L’Acarnanie, au début de la guerre, reste indécise. Quand Marcius et Atilius sont passés d’Etolie en Thessalie, elle leur a envoyé des députés : elle n’entend donc pas se déclarer contre Rome, comme aux temps des lattes avec Philippe ou Antiochus. Mais, d’autre part, Persée et les Macédoniens comptent chez elle de nombreux amis. En somme, elle va s’efforcer de garder une neutralité correcte.

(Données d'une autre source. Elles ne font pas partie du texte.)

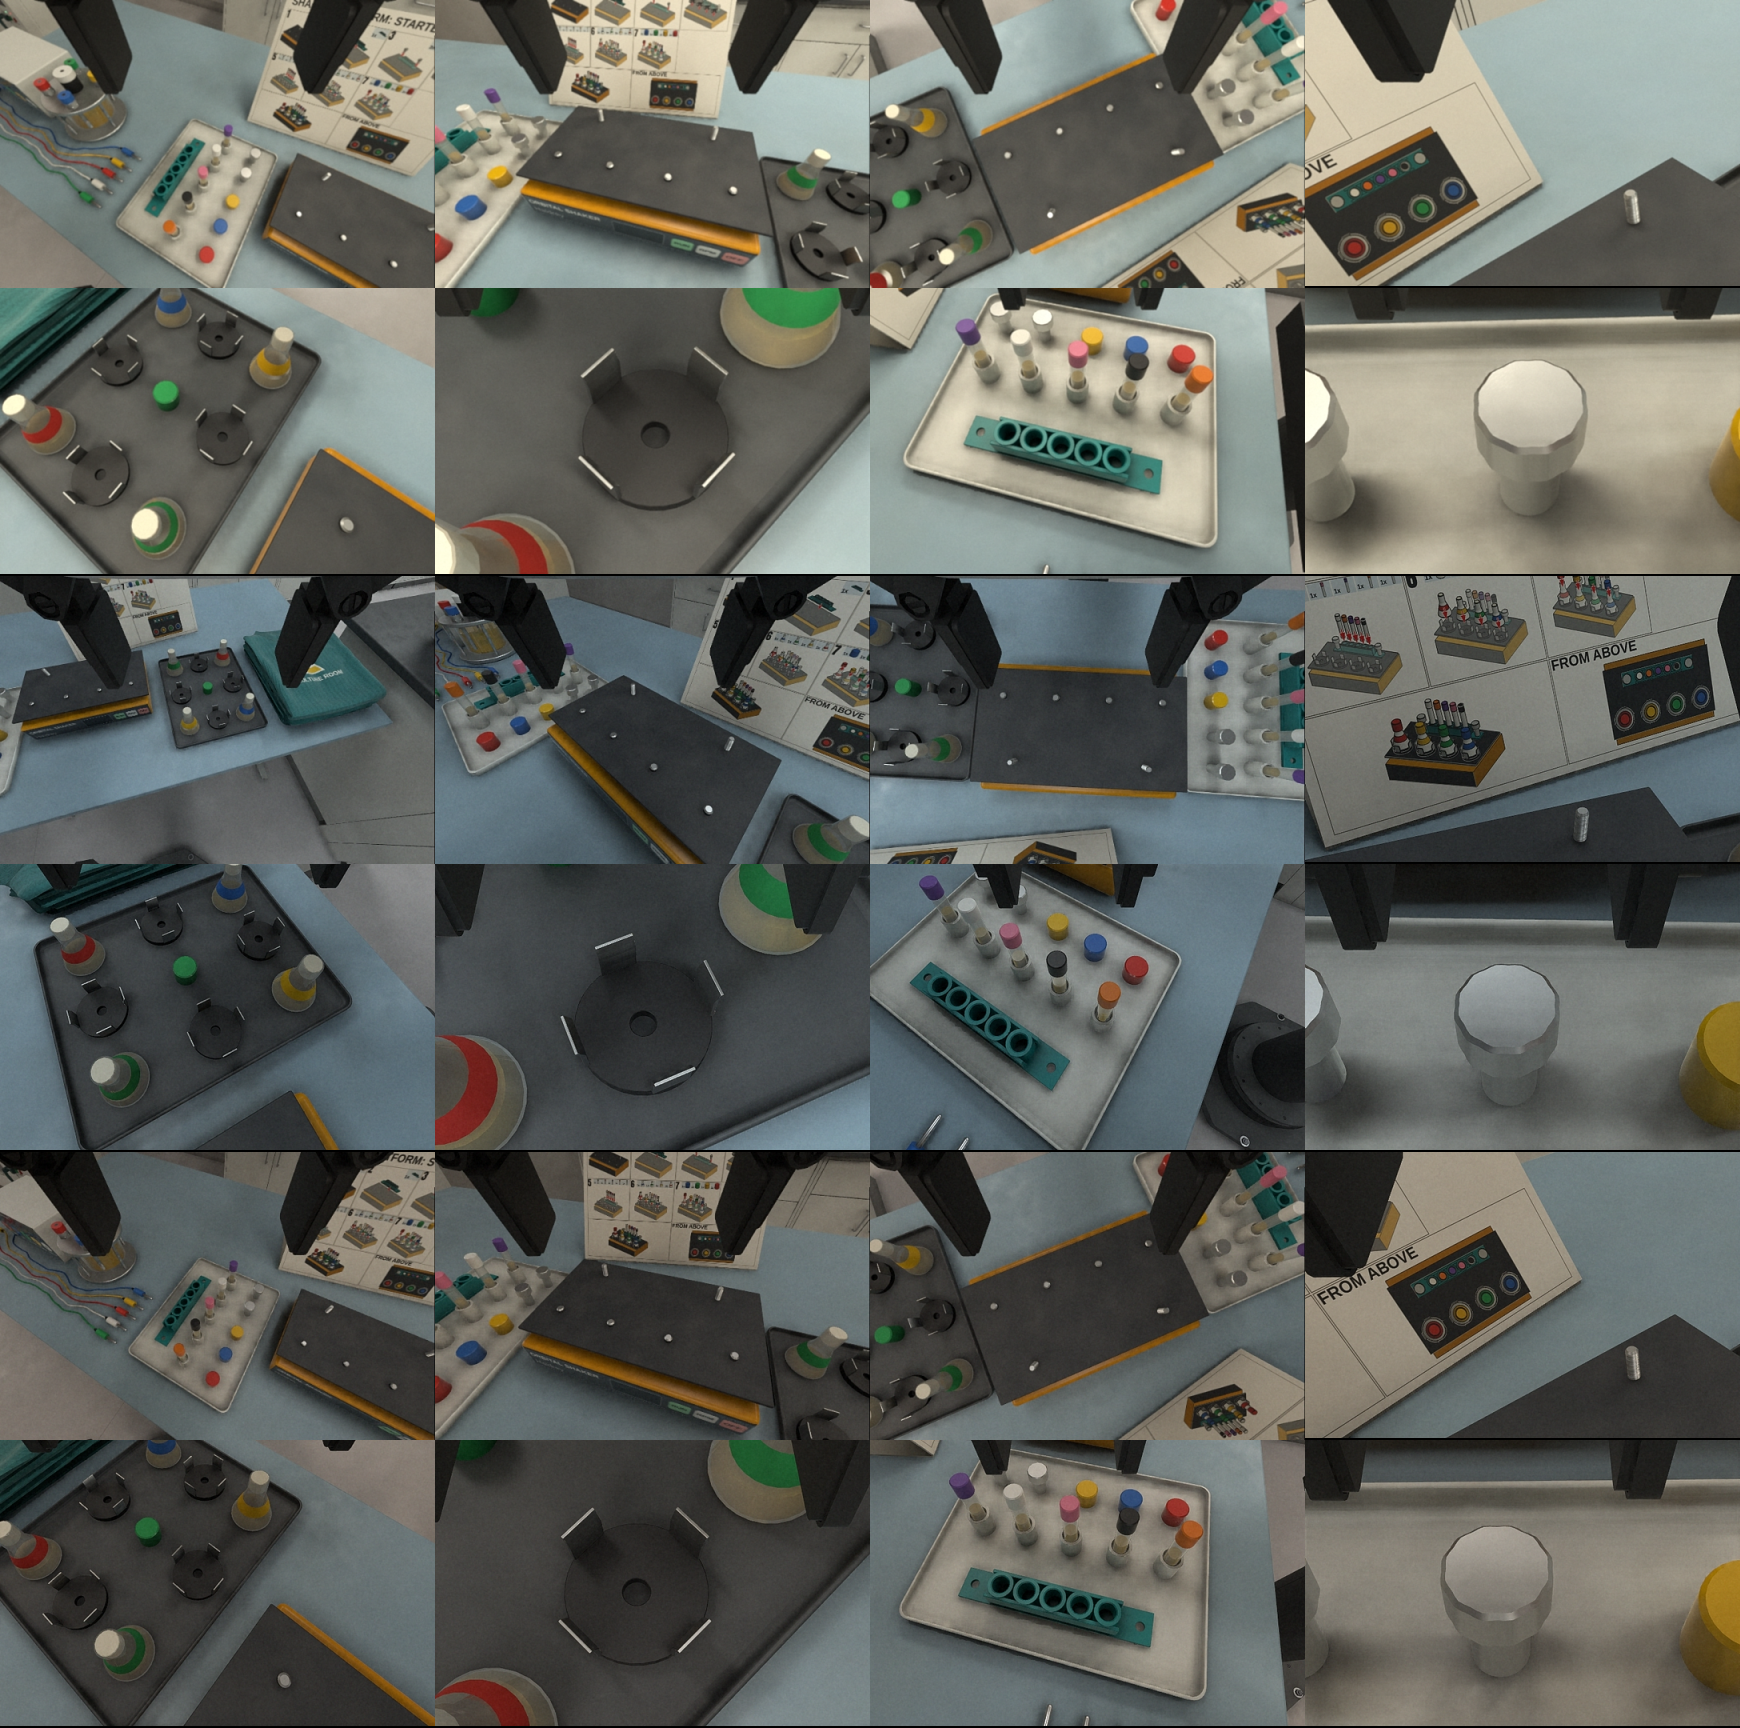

Au contraire, la Thessalie prend nettement parti pour Rome. La raison s’en devine sans peine : voisine immédiate de la Macédoine, elle est la première menacée, au cas où cette puissance voudrait de nouveau étendre son hégémonie sur la Grèce. Aussi, dès 176, par conséquent dès les premières manifestations de l’activité de Persée, la voyons-nous réclamer l’assistance du Sénat. Trois ans après, c’est Rome qui, d’elle-même, intervient dans les affaires de son alliée. Comme en Béotie et en Etolie, la question irritante des dettes avait suscité en Thessalie des discordes civiles : aussitôt qu’il l’apprend, le Sénat envoie surplace un commissaire, Ap. Claudius, et celui-ci use de toute son autorité pour mettre fin à des troubles dont Persée pourrait profiter. Il commence par réprimander les chefs des partis ; puis il amène la plupart des créanciers à accepter la suppression des intérêts usuraires réclamés par eux, et il décide que les débiteurs acquitteront leur dette réelle par des remboursements annuels. La même convention est appliquée à la Perrhébie ; et ainsi la paix renaît dans ces deux contrées. Pendant l’hiver 172-171, lors de la grande tournée de Marcius et d’Atilius, Thessaliens et Romains ne trouvent à s’adresser entre eux que des compliments : les Thessaliens proclament que la liberté dont ils jouissent est un véritable bienfait de Rome ; les Romains félicitent la Thessalie de sa fidélité constante à leur cause ; et, cet échange de souvenirs ayant bien échauffé les esprits, l’assemblée thessalienne vote tout ce que veulent les Romains.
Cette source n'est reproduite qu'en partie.